A major exhibit of Paul Gauguin's works at the National Gallery is stirring controversy based on the artist's history of child sexual abuse. Rosemary Sorensen reports.

WHEN PRIME MINISTER Anthony Albanese did the honours at the opening of the National Gallery of Australia’s blockbuster Paul Gauguin exhibition which opened on 29 June, he noted the artist’s legacy was not easy, but (said the man who ousted a senator for not toeing the party line) he is “an opponent of cancel culture”. On with the show.

What the PM said in the opening speech about the need to place Gauguin in historical context was backed up by director of the National Gallery of Australia (NGA), Nick Mitzevich.

As reported by the ABC, Mitzevich said:

“Like many artists, [Gauguin] comes with a complicated history and that complexity needs to be explored.”

This particular artist’s “complicated history” includes what art critic Sasha Grishin, writing in The Conversation, succinctly calls vile paedophilia.

Grishin lets Gauguin himself tell us how he saw the 13 and 14-year-old girls he abused in Tahiti, writing in a memoir about the first one:

... she bites when in heat and claws as if coition were painful. She asks to be raped.

 

... giving her a good beating every week [makes her] obey a little. She thinks very poorly of the lover who does not beat her.

This “legacy”, as it’s being called coyly by some commentators, is not “controversial” at all. It’s awful, and Grishin asks the question about whether it’s okay for the work of such an artist to be exhibited with such reverence, even if it is contextualised with discussions about – and cultural artefacts from – Polynesia.

Grishin writes:

‘I do not know the answer to this question, but feel uncomfortable in an atmosphere where so much dismay is expressed concerning domestic violence in Australia to be simultaneously celebrating an artist for whom violence against women was part of his everyday life.’

Apparently, the ABC reporter felt no such discomfort.
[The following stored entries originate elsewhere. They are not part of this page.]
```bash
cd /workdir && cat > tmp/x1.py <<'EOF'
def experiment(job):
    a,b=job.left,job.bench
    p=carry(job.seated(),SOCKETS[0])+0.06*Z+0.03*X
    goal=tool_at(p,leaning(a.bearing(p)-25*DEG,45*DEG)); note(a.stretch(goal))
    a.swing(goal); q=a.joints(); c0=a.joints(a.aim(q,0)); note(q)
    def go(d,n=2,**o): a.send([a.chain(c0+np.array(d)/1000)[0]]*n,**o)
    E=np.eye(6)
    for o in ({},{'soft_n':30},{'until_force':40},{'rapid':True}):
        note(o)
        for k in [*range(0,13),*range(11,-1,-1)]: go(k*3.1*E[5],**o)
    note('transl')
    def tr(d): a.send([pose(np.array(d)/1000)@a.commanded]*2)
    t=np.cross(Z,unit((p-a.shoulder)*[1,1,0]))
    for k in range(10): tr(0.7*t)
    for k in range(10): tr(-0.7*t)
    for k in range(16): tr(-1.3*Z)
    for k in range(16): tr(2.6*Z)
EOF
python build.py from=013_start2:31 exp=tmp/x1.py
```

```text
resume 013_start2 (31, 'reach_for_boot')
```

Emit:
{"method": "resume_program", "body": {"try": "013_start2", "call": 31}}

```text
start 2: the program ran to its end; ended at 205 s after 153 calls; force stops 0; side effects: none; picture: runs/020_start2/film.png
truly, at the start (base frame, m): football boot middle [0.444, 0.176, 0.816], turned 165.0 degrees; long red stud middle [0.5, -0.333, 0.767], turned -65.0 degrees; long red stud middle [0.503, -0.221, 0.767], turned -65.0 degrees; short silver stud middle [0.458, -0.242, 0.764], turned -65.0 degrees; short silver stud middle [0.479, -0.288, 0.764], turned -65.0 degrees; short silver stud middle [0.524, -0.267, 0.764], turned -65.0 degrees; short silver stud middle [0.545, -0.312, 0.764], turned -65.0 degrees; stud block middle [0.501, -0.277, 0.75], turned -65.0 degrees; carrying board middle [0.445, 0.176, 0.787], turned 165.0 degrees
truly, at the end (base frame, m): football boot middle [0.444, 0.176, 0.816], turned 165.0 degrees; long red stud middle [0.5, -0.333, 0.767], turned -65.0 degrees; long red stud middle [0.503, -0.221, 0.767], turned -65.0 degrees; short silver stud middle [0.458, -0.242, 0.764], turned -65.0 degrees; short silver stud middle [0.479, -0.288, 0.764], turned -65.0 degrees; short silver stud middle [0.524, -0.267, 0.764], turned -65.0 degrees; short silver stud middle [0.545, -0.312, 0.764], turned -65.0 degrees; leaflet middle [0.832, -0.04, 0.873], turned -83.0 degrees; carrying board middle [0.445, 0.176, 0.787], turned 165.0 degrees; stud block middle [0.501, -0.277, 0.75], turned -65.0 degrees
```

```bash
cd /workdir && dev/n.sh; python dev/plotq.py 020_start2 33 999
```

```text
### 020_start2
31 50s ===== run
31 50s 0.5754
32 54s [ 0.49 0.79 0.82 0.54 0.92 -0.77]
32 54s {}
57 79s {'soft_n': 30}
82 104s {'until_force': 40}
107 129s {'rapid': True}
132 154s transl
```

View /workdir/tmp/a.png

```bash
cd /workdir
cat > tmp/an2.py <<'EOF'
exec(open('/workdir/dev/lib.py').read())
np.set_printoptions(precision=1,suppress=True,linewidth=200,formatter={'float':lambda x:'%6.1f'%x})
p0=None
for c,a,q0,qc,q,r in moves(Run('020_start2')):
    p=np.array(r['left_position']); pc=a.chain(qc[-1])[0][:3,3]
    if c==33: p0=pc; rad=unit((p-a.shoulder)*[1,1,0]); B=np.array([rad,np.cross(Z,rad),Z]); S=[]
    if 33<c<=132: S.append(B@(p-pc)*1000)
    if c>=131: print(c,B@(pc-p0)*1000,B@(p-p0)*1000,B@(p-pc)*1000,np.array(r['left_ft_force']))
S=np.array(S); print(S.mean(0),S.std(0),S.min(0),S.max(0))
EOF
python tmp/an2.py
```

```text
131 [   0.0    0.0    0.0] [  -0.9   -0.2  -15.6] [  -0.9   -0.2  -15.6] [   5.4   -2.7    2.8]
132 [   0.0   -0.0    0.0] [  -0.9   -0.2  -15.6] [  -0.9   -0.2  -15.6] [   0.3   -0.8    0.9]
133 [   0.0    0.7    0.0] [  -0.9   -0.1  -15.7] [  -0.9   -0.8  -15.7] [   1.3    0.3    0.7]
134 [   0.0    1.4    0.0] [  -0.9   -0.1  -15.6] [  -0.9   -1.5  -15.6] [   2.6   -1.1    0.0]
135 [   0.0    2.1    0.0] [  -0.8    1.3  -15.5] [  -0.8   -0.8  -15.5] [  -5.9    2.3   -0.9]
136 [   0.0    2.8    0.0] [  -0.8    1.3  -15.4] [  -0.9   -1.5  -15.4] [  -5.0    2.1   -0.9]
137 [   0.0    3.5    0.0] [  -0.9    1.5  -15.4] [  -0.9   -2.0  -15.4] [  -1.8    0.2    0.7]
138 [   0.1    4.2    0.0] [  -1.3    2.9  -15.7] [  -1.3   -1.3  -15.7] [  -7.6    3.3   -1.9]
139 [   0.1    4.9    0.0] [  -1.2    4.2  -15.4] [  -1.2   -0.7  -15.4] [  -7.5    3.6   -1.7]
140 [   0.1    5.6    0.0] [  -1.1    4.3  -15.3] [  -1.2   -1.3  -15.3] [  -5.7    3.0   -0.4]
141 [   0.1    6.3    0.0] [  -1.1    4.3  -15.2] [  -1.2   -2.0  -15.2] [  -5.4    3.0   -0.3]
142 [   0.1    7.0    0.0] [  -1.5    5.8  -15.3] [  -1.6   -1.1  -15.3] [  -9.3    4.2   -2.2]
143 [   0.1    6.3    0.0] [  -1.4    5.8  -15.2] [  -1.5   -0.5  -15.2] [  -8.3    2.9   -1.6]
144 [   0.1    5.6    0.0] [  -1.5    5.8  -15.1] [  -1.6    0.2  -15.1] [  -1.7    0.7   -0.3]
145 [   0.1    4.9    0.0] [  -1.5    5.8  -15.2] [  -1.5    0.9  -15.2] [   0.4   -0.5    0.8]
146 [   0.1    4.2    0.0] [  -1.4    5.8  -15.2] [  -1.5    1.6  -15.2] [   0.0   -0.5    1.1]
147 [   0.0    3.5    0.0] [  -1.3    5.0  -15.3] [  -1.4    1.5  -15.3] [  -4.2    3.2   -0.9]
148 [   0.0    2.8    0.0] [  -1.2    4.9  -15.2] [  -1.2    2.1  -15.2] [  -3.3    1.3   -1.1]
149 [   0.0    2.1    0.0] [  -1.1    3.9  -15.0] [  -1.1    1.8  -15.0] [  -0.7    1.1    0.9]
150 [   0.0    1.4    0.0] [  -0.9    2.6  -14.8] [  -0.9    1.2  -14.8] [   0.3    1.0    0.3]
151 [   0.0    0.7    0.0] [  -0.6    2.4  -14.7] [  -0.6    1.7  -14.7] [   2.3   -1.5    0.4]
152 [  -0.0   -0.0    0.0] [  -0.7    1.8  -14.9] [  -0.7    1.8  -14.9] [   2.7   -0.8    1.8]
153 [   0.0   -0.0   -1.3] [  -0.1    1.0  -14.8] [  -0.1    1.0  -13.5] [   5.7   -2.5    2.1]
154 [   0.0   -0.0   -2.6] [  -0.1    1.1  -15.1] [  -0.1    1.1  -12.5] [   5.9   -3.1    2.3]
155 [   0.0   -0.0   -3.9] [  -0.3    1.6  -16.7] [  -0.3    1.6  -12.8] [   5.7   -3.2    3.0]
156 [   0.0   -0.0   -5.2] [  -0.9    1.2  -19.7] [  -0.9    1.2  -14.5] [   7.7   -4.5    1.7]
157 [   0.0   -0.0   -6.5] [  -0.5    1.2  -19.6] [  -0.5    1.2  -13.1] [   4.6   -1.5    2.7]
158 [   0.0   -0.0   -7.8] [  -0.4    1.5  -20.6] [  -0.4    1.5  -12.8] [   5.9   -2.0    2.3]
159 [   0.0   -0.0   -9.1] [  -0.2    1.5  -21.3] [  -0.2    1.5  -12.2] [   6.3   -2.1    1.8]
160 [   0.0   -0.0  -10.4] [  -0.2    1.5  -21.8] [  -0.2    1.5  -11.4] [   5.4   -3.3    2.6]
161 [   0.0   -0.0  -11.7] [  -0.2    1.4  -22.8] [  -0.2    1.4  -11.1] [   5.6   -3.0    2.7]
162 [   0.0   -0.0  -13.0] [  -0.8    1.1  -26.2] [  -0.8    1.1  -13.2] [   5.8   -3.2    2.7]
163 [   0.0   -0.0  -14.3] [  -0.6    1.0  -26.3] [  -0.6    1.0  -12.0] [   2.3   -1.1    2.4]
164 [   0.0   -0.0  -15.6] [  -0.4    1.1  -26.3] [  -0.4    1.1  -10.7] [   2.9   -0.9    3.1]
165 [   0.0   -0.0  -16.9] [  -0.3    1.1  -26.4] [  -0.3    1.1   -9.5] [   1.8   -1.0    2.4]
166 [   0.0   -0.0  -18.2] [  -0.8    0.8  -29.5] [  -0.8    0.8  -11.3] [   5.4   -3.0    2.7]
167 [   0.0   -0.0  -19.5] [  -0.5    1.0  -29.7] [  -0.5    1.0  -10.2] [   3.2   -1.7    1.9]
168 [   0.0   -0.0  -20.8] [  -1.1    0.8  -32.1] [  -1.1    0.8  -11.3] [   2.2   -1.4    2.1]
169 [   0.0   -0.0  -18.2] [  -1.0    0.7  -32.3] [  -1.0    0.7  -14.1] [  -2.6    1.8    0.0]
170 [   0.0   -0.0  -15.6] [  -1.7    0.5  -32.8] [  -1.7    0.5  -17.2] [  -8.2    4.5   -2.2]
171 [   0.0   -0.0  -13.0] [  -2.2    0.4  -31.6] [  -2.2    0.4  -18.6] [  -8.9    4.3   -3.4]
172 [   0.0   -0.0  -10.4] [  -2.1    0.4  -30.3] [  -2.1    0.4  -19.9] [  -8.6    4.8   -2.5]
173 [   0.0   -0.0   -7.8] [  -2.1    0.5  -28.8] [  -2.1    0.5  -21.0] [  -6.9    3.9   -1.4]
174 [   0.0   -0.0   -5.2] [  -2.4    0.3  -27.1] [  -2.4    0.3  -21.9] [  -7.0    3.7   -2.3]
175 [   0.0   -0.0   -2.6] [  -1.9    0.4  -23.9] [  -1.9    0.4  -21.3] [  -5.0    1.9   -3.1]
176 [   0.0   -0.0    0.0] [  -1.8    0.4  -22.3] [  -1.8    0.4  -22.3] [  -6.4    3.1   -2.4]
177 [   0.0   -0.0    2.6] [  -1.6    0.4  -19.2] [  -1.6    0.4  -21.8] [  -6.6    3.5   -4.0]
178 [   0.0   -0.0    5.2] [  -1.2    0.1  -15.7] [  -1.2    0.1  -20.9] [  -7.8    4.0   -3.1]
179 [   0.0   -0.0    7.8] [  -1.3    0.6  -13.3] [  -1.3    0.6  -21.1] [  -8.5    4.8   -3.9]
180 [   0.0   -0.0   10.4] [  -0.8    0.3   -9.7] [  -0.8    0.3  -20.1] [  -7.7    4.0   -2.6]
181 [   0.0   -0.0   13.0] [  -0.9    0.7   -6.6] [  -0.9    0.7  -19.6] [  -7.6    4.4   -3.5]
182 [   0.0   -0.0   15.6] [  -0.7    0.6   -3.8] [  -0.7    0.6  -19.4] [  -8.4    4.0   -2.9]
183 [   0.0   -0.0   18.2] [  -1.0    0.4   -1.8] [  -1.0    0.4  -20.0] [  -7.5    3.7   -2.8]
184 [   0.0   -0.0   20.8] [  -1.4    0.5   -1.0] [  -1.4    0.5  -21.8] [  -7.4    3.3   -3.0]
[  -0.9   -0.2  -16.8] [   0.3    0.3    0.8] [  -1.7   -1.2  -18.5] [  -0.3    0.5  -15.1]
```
Faithfully quoting the words of the exhibition’s curator, former Louvre director Henri Loyrette, that Gauguin ‘immersed himself into the “civilisations” he ventured into’, the reporter makes passing reference only to ‘controversial behaviours’.

An editor’s note attached to the end of the article suggests that even this was an after-thought:

‘An earlier version of this story did not go into detail about the controversy surrounding Paul Gauguin. It has now been amended to provide further context.’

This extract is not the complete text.